From this triple-ionization Z trajectory, one can deduce that if an even lesser amount of energy is transferred to the green electron such that it will remain bound near the nucleus throughout the laser pulse, the resulting trajectory will then be transformed into a NZ trajectory in NSDI. The corresponding electron energy lines in Fig. 5 (c) show that the energetic recolliding electron provides little or no excitation to the green electron while interacting strongly with the yellow electron. Hence, despite having a third active electron, one can say that this recollision process is effectively a 2-e process and reinforces Corkum’s recollision picture of NSDI [6].

The recollision dynamics in the Z pathway for NSDI is rather different from that of the three previous pathways. As shown in the movie, the red recolliding electron returns relatively early near t=1.875c and is deflected in the forward direction after recollision rather than in the backward direction. The result of this recollision is that both bound electrons remain close to the nucleus before the yellow electron escapes near the maximum field strength in the next half laser cycle. The electron energy lines of this pathway, as in Fig. 5 (d), show that even though the recolliding electron carries close to 4 a.u. of energy, it transfers only a very small fraction of its energy to the bound electrons during recollision. This energy leads to immediate and small excitation in both bound electrons. Before the yellow electron can escape, it needs to acquire additional energy from the green electron. Even though the recollision is relatively inefficient, it is still important. Without this recollision, the yellow electron won’t be able to escape by merely capturing energy from the green electron. Hence, this pathway includes detailed 3-e excitation and ionization dynamics not present in the existing 2-e NSDI models [4, 6].
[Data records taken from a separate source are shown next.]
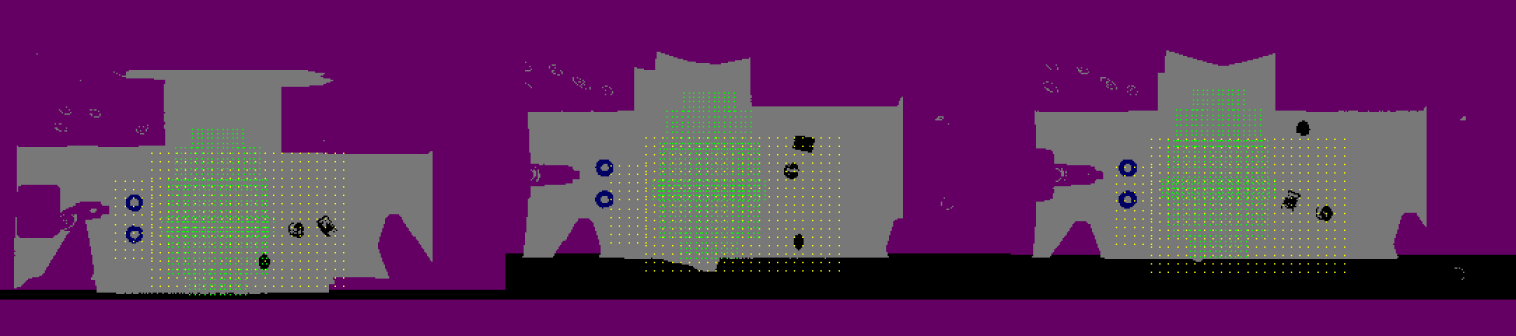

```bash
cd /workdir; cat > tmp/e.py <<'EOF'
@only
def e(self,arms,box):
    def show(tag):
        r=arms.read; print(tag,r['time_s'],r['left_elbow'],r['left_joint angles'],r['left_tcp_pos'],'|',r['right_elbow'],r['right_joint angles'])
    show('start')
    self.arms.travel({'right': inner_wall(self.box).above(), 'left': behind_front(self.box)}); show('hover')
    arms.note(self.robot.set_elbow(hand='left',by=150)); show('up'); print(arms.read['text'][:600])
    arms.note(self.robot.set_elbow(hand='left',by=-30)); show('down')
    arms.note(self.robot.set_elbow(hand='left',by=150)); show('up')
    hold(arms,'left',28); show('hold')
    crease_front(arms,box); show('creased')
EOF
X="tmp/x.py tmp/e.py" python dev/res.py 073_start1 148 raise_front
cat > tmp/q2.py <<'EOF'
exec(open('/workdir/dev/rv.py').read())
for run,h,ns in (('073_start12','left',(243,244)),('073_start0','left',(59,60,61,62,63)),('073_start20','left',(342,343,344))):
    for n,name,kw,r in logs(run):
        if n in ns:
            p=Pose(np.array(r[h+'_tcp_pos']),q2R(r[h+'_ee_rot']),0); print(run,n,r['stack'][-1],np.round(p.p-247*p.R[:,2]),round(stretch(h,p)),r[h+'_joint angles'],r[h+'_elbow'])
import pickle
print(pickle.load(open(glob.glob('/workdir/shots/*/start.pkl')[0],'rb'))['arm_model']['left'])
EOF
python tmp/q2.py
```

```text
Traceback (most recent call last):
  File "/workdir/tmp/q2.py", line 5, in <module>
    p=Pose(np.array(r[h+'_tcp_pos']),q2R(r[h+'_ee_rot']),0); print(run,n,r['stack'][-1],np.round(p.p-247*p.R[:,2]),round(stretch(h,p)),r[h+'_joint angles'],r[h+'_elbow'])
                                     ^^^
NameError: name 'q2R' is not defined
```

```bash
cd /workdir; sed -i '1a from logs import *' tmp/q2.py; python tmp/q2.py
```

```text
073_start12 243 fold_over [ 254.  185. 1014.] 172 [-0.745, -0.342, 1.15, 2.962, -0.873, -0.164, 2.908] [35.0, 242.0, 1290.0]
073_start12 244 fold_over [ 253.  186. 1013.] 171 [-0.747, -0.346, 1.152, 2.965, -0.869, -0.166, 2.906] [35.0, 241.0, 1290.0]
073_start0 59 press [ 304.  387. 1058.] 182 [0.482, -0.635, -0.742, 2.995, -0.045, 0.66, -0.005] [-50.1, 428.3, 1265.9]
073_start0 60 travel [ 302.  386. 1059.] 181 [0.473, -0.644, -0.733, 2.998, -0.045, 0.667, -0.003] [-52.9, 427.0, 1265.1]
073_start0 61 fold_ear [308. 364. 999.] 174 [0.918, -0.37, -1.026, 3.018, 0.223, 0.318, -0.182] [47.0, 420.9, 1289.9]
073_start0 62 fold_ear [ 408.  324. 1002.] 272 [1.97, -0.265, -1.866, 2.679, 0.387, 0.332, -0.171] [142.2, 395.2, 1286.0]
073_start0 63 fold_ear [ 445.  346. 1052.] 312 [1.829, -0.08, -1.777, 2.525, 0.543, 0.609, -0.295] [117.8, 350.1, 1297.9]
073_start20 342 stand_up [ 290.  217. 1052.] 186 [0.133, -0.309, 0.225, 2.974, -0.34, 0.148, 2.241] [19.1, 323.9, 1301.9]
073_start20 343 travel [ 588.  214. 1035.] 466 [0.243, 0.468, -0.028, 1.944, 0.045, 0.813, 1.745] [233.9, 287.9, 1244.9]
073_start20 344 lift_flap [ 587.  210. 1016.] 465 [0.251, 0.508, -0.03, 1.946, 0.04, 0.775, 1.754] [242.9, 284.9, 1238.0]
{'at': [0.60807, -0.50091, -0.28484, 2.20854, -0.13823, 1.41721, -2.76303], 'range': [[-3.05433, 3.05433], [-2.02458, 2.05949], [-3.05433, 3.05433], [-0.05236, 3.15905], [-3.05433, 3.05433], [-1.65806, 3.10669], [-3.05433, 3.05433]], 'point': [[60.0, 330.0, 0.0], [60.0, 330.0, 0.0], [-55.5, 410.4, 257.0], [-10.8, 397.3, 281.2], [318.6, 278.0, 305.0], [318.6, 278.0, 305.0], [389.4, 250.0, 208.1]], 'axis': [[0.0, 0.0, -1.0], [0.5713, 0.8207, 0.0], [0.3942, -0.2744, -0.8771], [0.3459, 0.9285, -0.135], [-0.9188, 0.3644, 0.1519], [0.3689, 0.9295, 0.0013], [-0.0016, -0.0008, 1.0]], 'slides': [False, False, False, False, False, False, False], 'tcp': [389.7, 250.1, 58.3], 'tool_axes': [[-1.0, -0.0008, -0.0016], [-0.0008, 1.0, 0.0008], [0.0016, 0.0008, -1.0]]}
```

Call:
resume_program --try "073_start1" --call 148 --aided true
In summary, a large ensemble of 3-e classical trajectories produces argon-like double- and triple-ionization momentum distributions at I=0.8PW/cm². Our classical analysis suggests that, in both the NSDI and NSTI processes, the high and low momentum Ar ions mainly come from the NZ and Z trajectories, i.e. trajectories have and do not have all ionized electrons ejected to the same side along the laser polarization axis, respectively. A multi-electron recollision can initiate these different NZ and Z trajectories of NSTI and NSDI, depending on the degree of e-e interaction and energy of the recolliding electron. If substantial e-e interactions among the 3 electron pairs can be initiated, the three electrons can then acquire enough energy and, subsequently, escape the nucleus either together in an attosecond timescale or at different half laser cycles. On the contrary, if the recollision does not create a substantial 3-e interaction, then 2-electron emission is more likely to take place.